Expanding its push to fill vacant homes, the Obama administration is giving mortgage aid to real-estate investors who bought multiple homes during the housing bubble.
Having recently expanded its TARP-funded Home Affordable Modification Program, the administration will now extend the program to landlords for the first time.
“Landlords can qualify for up to four federally-subsidized loan workouts starting around May, as long as they rent out each house or have plans to fill them,” Bloomberg reports. “The program pays banks to reduce monthly payments by cutting interest rates, stretching terms, and forgiving principal.”

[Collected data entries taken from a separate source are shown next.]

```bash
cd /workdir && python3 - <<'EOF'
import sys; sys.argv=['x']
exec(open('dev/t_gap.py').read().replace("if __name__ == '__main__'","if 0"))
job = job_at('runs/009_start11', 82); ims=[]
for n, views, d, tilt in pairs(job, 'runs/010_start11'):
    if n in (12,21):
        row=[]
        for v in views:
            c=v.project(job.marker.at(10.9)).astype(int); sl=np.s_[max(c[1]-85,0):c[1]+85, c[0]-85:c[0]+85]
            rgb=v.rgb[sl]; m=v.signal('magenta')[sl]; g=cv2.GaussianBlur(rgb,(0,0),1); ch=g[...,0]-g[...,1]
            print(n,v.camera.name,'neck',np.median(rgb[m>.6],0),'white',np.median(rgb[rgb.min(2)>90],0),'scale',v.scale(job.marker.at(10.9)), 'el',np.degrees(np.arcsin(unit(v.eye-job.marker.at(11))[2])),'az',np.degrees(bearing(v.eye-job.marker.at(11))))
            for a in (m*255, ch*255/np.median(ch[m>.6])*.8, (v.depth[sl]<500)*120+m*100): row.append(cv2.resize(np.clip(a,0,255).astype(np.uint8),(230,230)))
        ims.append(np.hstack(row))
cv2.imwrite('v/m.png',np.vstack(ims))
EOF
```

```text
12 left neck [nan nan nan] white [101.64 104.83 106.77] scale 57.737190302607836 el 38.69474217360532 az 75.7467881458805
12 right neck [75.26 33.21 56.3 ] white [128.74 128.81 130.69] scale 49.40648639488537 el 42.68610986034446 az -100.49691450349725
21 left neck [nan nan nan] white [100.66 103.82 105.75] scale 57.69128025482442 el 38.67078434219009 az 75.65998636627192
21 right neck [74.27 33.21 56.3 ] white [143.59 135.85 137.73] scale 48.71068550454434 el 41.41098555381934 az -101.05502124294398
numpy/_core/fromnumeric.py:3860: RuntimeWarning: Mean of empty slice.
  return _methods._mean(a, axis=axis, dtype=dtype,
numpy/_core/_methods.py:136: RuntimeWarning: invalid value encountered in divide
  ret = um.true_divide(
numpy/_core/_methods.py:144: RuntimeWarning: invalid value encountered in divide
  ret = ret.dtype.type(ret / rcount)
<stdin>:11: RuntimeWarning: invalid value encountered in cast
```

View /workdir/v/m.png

Until now, the White House had only extended mortgage modification to owner-occupied homes, rather than real-estate investors and landlords—a group that includes the kind of buy-and-flip speculators that fueled the bubble in the first place. At the peak of the bubble, almost half of all new mortgages were linked to investors trying to make money in the states with the biggest housing bubbles, according to a September report by New York Federal Reserve that Bloomberg flags. “In part by apparently misreporting their intentions to occupy the property, investors took on more leverage.?.?.these marginal borrowers appear to have contributed substantially to both the increasing amount of real estate related debt during the boom, and to the rapid deleveraging and delinquency that accompanied the bust.”
But the huge overhang of vacant properties has continued to hold back the entire housing recovery. And the Obama administration has had trouble getting enough distressed homebuyers who are living in their homes to participate in HAMP. So extending help to landlords who own multiple properties—not all of whom were speculators—could make the program more effective and help lift the stagnant housing market that’s holding back the entire economic recovery.

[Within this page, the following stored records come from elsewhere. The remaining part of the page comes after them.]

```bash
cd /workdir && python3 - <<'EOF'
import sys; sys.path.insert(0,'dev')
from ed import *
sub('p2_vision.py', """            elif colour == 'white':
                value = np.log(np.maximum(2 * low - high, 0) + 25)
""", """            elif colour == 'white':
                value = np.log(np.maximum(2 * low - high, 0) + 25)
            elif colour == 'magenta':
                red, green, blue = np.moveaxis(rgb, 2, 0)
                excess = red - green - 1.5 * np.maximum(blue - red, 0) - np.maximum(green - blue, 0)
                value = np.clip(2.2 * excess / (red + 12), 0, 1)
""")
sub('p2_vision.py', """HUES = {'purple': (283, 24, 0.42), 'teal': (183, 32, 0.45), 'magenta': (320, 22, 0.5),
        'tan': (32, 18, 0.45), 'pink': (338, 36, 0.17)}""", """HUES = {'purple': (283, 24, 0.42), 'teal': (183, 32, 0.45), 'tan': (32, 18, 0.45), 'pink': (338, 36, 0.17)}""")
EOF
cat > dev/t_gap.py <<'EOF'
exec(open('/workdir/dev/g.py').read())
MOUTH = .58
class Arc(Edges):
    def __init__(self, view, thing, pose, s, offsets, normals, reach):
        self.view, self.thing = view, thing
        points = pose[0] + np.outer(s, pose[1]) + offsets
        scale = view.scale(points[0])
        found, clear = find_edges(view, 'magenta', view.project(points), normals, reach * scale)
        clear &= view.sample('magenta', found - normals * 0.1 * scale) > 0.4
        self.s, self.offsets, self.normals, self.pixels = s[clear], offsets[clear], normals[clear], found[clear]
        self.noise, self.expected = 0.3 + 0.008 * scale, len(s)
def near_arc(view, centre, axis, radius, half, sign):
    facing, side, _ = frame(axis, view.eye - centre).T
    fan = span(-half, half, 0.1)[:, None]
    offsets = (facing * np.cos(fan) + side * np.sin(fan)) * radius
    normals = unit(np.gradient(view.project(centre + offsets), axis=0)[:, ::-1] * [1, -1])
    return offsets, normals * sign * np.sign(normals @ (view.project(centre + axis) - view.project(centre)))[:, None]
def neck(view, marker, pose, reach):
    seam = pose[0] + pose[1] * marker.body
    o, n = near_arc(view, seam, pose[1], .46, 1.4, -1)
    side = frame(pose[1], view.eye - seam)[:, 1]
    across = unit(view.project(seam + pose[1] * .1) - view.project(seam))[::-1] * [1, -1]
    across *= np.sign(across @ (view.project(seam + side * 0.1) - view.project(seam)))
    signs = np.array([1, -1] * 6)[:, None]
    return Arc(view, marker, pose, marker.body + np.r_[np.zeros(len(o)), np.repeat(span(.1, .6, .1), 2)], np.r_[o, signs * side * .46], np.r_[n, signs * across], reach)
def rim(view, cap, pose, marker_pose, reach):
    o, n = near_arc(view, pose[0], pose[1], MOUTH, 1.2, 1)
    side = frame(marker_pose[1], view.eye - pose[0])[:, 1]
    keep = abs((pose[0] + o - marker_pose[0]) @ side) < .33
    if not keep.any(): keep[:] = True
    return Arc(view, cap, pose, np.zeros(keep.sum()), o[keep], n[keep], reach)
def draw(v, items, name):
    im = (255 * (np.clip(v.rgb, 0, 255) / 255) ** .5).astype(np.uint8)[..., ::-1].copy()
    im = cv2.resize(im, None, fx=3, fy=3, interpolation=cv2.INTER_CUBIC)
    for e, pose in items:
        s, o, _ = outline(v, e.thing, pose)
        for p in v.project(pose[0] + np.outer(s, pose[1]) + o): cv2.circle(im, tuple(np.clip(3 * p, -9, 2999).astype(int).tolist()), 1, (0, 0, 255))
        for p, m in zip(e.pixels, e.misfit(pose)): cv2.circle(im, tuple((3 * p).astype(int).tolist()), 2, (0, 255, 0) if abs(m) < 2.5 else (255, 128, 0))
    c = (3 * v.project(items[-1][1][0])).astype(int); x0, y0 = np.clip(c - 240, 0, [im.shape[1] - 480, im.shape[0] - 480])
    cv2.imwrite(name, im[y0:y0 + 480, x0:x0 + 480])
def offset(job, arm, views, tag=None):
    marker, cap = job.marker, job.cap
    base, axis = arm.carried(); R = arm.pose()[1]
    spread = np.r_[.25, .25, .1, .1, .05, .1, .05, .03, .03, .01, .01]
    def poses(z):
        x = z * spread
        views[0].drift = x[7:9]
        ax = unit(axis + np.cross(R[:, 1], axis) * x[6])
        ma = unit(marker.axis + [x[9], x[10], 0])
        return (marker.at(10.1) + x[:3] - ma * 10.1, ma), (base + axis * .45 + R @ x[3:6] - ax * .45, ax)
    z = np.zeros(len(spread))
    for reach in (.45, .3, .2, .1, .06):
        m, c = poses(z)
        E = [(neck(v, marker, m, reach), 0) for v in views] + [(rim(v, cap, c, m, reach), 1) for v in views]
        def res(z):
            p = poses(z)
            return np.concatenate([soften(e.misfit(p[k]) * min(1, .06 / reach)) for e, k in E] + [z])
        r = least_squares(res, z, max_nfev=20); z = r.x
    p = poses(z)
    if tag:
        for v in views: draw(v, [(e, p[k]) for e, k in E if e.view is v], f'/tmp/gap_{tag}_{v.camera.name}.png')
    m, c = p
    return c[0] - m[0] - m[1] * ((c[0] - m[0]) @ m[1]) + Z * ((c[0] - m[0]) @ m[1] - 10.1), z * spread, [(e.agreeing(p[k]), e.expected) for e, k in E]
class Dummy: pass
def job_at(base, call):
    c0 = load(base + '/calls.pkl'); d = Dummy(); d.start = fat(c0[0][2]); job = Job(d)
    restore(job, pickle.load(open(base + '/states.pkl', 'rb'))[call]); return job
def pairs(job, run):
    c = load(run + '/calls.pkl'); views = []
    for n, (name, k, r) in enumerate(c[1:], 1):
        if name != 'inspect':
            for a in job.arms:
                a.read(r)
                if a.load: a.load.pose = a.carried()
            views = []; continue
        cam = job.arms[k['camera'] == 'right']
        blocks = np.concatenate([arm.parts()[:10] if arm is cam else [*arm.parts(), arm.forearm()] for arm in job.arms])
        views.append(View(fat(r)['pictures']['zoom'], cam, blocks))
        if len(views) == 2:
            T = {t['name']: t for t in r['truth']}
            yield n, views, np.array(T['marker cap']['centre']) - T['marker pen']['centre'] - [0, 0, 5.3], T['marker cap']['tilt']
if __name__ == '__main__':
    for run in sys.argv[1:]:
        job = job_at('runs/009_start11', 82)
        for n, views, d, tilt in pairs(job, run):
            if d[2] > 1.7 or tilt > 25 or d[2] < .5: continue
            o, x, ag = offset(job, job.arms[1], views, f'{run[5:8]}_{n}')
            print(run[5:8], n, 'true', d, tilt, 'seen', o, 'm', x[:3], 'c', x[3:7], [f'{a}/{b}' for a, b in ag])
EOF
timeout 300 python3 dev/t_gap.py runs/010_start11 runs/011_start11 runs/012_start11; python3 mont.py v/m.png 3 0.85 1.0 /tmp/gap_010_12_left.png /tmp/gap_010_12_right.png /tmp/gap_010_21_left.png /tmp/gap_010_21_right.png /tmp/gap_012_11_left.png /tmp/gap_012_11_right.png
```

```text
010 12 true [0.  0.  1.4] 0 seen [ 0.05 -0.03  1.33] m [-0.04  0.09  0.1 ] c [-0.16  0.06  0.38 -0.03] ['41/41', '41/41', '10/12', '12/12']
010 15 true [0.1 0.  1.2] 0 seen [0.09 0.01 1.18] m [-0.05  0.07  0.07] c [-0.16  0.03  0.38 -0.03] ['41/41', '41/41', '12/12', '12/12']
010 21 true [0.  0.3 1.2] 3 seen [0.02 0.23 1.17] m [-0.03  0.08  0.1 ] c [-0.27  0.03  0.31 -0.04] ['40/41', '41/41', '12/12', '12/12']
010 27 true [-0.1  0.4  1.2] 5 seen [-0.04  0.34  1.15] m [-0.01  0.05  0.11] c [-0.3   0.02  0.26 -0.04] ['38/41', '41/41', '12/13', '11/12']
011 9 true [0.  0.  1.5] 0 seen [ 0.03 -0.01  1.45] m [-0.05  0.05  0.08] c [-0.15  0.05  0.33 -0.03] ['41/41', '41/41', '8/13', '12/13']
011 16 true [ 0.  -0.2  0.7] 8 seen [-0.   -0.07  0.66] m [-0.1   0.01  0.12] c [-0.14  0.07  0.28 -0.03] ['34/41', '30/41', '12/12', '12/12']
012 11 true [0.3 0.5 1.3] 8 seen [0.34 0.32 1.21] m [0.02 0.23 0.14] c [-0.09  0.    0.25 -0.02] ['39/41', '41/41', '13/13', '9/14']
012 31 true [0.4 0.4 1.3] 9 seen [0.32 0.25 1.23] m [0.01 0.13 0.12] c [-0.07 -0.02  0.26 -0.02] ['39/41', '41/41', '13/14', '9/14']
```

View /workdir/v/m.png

That said, the change is likely to raise the hackles of those who believe that taxpayer money would be better spent on underwater homeowners who bought homes with the intention of living in them, not to game the market. As the New York Fed notes, such real-estate speculators are “no one’s first priority for receiving taxpayer dollars.” Calculated Risk raises other questions about which landlords will qualify for the expanded program.